To quantify the impact of vegetation–atmosphere coupling on the regional hydrological cycle, we conducted idealized climate model experiments. The model used in this study is the SLIM69 which couples to the CESM82 in place of the CLM583. The SLIM allows us to perturb a single surface property while holding the rest of the land surface properties fixed.
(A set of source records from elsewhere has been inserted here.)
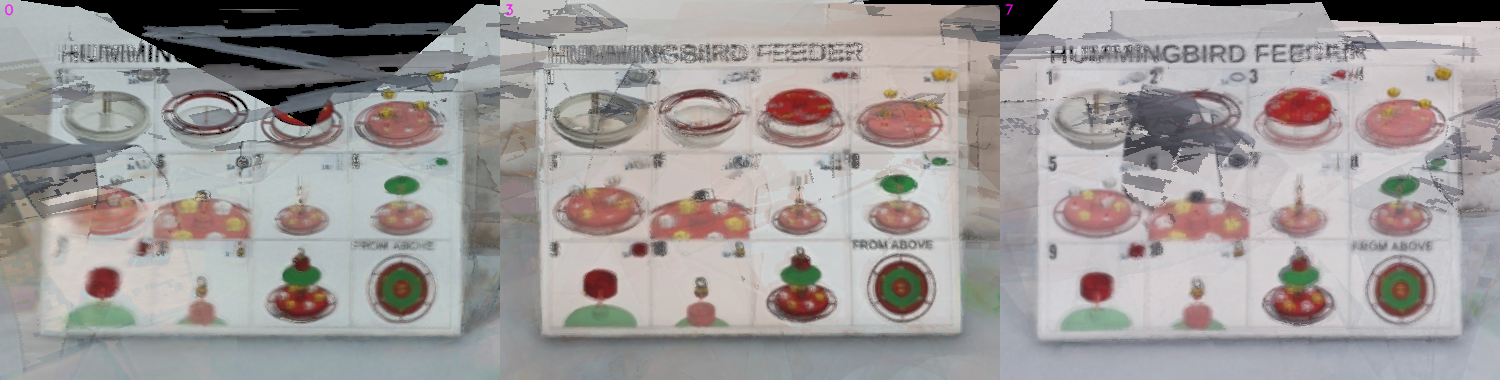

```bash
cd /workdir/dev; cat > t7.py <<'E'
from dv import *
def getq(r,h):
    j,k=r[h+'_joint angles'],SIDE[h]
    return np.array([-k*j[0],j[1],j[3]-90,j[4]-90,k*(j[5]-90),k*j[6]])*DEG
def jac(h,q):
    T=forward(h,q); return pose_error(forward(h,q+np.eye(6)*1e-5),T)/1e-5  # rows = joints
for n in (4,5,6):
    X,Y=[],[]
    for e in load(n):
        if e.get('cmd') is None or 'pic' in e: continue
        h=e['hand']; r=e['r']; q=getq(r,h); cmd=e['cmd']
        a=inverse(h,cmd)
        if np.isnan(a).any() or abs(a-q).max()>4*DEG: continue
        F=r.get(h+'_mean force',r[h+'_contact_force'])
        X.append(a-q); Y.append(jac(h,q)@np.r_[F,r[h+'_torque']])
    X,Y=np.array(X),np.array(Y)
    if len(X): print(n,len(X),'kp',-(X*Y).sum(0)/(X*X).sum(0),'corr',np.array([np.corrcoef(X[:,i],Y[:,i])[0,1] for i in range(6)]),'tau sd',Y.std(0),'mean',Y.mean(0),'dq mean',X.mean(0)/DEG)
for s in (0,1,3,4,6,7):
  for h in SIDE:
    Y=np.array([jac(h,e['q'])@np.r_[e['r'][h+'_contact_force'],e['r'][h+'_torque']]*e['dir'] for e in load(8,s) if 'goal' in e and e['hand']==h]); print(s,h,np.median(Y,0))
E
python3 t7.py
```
As such, this idealized approach to land surface modeling has been utilized to quantify how changes in specific aspects of the land surface impact atmospheric circulation and surface climate response69,84,85. The SLIM is coupled to the CAM5 with an interactive SOM70 and the CICE571. These coupled simulations allow for atmospheric feedbacks related to the land-atmosphere coupling that plays a vital role in defining temperature responses to albedo changes over the mid-to-high latitudes69. The SOM configuration also enables atmospheric signals to propagate farther than a fixed surface boundary condition, which is important for allowing shifts in large-scale atmospheric circulation and precipitation response driven by changes in land surface properties86,87,88. Thus, this idealized modeling framework is a suitable tool for understanding atmospheric responses to changes in land surface properties due to vegetation–atmosphere coupling processes.

We designed our two experiments by modifying the snow-free land albedo over non-glaciated regions as follows: We specified albedo values for four solar radiation streams, direct visible, direct near-infrared, diffuse visible, and diffuse near-infrared light. The control experiment (CTL_Exp) was prescribed with monthly climatological background land albedo for these four radiation streams from ERA5 reanalysis dataset76. In the albedo perturbation experiment (Albedo_Exp), we imposed decreases in land albedo for direct and diffuse visible shortwave radiation spectra only, which is directly involved in the vegetation albedo processes89, over NH high latitudes where the albedo linear trend is statistically significantly reduced during May-to-June in the reanalysis dataset (Supplementary Figs. 3, 5). We conducted the Albedo_Exp in which the albedo for direct and diffuse visible shortwave radiation has been decreased by multiplying it by 0.5. The CTL_Exp and Albedo_Exp were integrated for 50 years with a fixed CO2 concentration of 367 ppm. We discarded output data from the first 30 years as spin-up and used the last 20 years for analysis in which the atmospheric variables simulated in experiments are stabilized in terms of global mean surface temperature (Supplementary Fig. 6). It should be noted that the results when we used the last 40, 30, and 10 years for analysis are almost identical.